If you call getDate() without props, it returns the current date formatted with the default formatter settings.

createDateChain

const chain = createDateChain({
  date: '23/03/2026',
  input: 'DD/MM/YYYY',
  locale: 'es',
  strict: true,
  invalid: 'Fecha invalida'
})

await chain.ready

chain
  .add(3, 'month')
  .set('day', 1)
  .format('YYYY-MM-DD')

Use this helper when you want to parse a date and then manipulate or compare it in the same flow.

The chainable helper exposes:

  • add(value, unit)
  • subtract(value, unit)
  • set(unit, value)
  • startOf(unit)
  • endOf(unit)
  • format(output?)
  • toDate()
  • toISOString()
  • toTimestamp()
  • isValid()
  • isBefore(other, unit?)
  • isAfter(other, unit?)
  • isSame(other, unit?)
  • toState()
  • ready

set('day', value) is the public way to change the day of the month. Internally it maps to Day.js set('date', value) so the behavior stays aligned with Day.js while the public API stays clearer.

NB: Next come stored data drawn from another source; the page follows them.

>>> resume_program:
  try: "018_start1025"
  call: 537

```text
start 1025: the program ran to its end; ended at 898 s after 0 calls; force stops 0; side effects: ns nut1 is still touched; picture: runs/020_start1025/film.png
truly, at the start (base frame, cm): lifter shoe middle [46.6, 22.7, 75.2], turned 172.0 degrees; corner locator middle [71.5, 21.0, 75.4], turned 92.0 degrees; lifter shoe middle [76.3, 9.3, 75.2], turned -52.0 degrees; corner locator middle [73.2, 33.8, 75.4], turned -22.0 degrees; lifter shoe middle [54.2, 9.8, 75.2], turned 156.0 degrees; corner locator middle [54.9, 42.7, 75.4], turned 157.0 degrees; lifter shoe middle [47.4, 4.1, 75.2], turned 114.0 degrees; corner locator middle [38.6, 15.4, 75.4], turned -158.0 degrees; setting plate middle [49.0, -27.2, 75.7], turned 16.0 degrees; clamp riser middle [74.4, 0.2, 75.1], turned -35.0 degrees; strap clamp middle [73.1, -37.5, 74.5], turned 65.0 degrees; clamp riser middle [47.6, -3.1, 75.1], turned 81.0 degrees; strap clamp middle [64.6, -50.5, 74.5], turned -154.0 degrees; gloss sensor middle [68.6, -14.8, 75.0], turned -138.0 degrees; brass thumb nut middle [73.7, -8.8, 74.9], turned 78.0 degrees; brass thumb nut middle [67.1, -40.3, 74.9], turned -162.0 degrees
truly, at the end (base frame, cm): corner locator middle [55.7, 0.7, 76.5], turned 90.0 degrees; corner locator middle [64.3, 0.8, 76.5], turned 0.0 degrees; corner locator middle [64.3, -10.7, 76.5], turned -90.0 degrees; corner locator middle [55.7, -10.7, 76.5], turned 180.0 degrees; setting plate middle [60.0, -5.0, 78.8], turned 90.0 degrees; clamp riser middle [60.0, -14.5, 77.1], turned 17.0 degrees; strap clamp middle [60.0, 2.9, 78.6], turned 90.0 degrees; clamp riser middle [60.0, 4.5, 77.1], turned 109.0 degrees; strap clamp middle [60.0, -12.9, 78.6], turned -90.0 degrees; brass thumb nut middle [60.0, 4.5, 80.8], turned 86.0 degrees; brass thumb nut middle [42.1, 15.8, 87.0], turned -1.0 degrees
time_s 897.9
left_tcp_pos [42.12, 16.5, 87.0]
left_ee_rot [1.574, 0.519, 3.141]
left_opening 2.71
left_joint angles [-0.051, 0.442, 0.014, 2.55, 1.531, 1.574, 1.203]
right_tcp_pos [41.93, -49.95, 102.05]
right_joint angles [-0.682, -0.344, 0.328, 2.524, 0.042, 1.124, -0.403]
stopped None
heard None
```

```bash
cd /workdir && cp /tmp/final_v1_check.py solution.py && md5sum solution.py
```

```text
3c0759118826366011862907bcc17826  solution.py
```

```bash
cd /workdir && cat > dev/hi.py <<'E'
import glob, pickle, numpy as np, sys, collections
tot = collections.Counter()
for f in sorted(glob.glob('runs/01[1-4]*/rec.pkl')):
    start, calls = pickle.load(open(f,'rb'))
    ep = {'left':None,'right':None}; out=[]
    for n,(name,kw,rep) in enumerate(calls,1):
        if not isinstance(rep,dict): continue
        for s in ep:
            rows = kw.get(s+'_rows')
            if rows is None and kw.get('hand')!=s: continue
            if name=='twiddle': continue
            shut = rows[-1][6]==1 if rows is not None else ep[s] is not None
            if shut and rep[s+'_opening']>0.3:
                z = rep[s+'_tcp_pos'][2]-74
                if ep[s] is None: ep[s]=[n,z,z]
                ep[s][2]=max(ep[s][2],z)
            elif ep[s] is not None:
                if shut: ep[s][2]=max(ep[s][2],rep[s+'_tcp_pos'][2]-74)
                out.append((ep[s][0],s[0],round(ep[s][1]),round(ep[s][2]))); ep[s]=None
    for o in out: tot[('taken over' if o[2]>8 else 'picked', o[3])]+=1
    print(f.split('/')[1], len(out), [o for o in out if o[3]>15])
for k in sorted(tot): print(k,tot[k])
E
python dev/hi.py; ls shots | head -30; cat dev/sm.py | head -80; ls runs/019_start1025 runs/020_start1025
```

toState() returns the current structured state of the chain:

  • valid state: isValid, locale, date, iso, timestamp
  • invalid state: isValid, locale, date: null, iso: null, timestamp: null, error

Example:

const chain = createDateChain({
  date: '23/03/2026',
  input: 'DD/MM/YYYY'
})

await chain.ready

const finalState = chain
  .add(3, 'month')
  .endOf('month')
  .toState()

parseDate

formatter.parseDate({
  date: '23/03/2026',
  input: 'DD/MM/YYYY',
  strict: true
})

Returns a structured result.

  • Valid parse: isValid, date, iso, timestamp, format(output?)
  • Invalid parse: isValid: false, error, and null date fields

This makes parseDate the right choice when you need validation details, an ISO value, a timestamp, or deferred formatting from the same parsed input.

isValidDate

formatter.isValidDate({
  date: '1970-00-00',
  input: 'YYYY-MM-DD',
  strict: true
})

Returns a boolean when you only need validation without formatting.

Supported Locales

The package ships helper support for these locale keys through SUPPORTED_LOCALES and getSupportedLocales():

  • en
  • es
  • es-mx
  • fr
  • pt
  • pt-br
  • de
  • it
  • ja

You can also pass regional locale input such as en-us, fr-ca, or pt-pt.

The resolution rule is:

  • if the exact locale exists, use it
  • otherwise, try the base locale before the hyphen
  • if neither exists, throw an unsupported locale error

Examples:

  • es-mx -> es-mx
  • es-ar -> es
  • en-us -> en
  • pt-pt -> pt
  • zz-zz -> error

Use a simple locale like fr or en when the base language is enough. Use a regional locale like es-mx or pt-br when you need a supported country-specific variant.